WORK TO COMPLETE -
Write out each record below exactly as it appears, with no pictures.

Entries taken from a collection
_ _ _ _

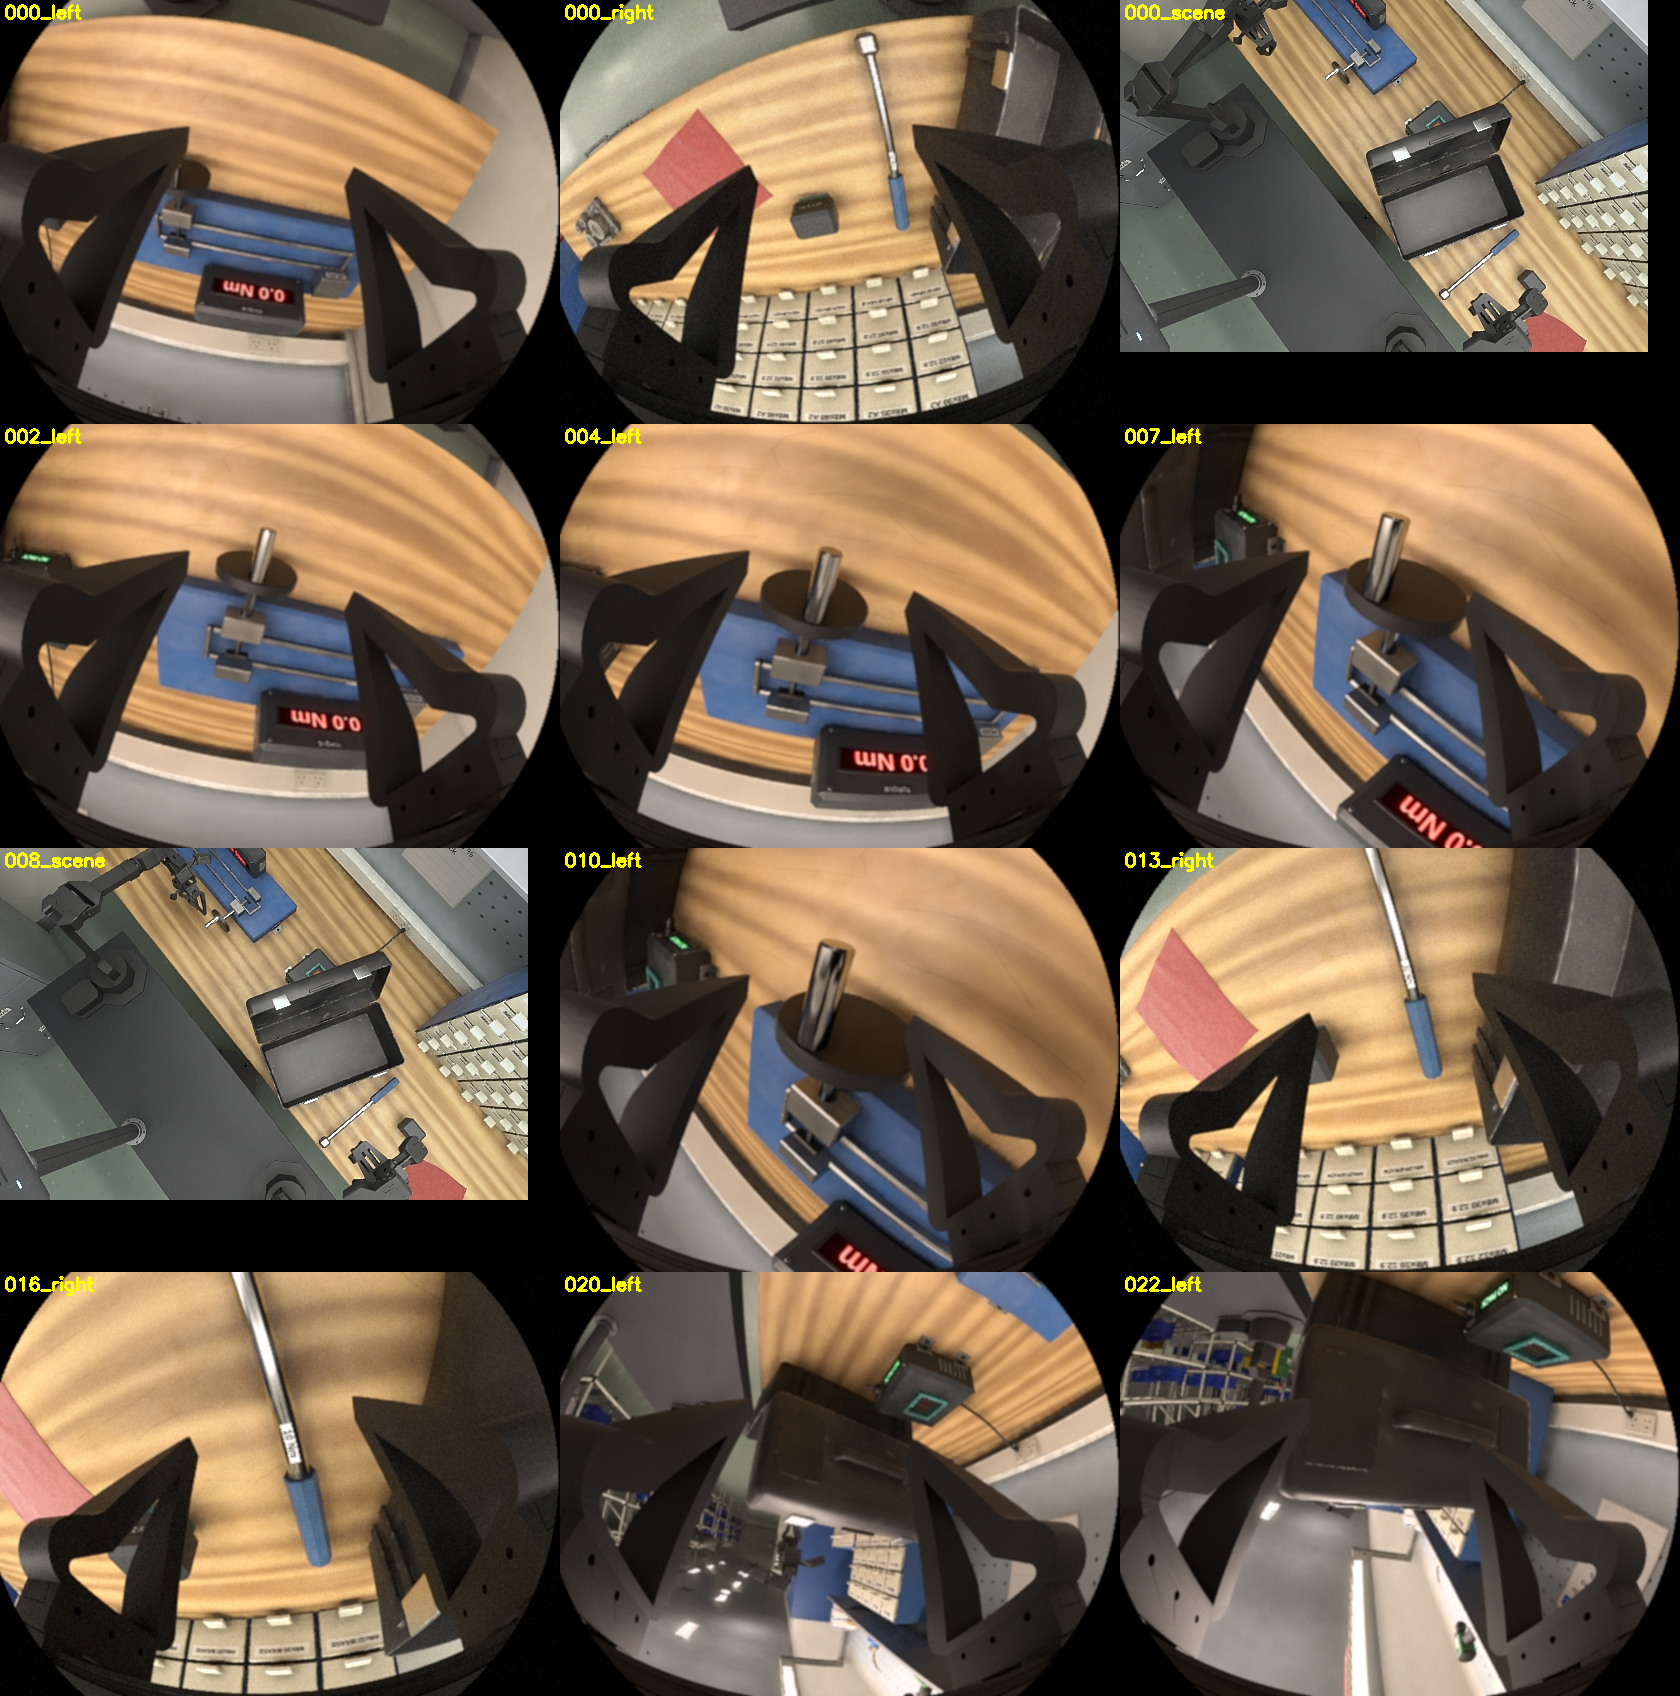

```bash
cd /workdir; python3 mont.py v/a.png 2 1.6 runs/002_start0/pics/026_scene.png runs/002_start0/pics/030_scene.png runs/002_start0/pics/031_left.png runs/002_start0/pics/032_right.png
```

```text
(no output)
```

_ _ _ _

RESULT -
```bash
cd /workdir; python3 mont.py v/a.png 2 1.6 runs/002_start0/pics/026_scene.png runs/002_start0/pics/030_scene.png runs/002_start0/pics/031_left.png runs/002_start0/pics/032_right.png
```

```text
(no output)
```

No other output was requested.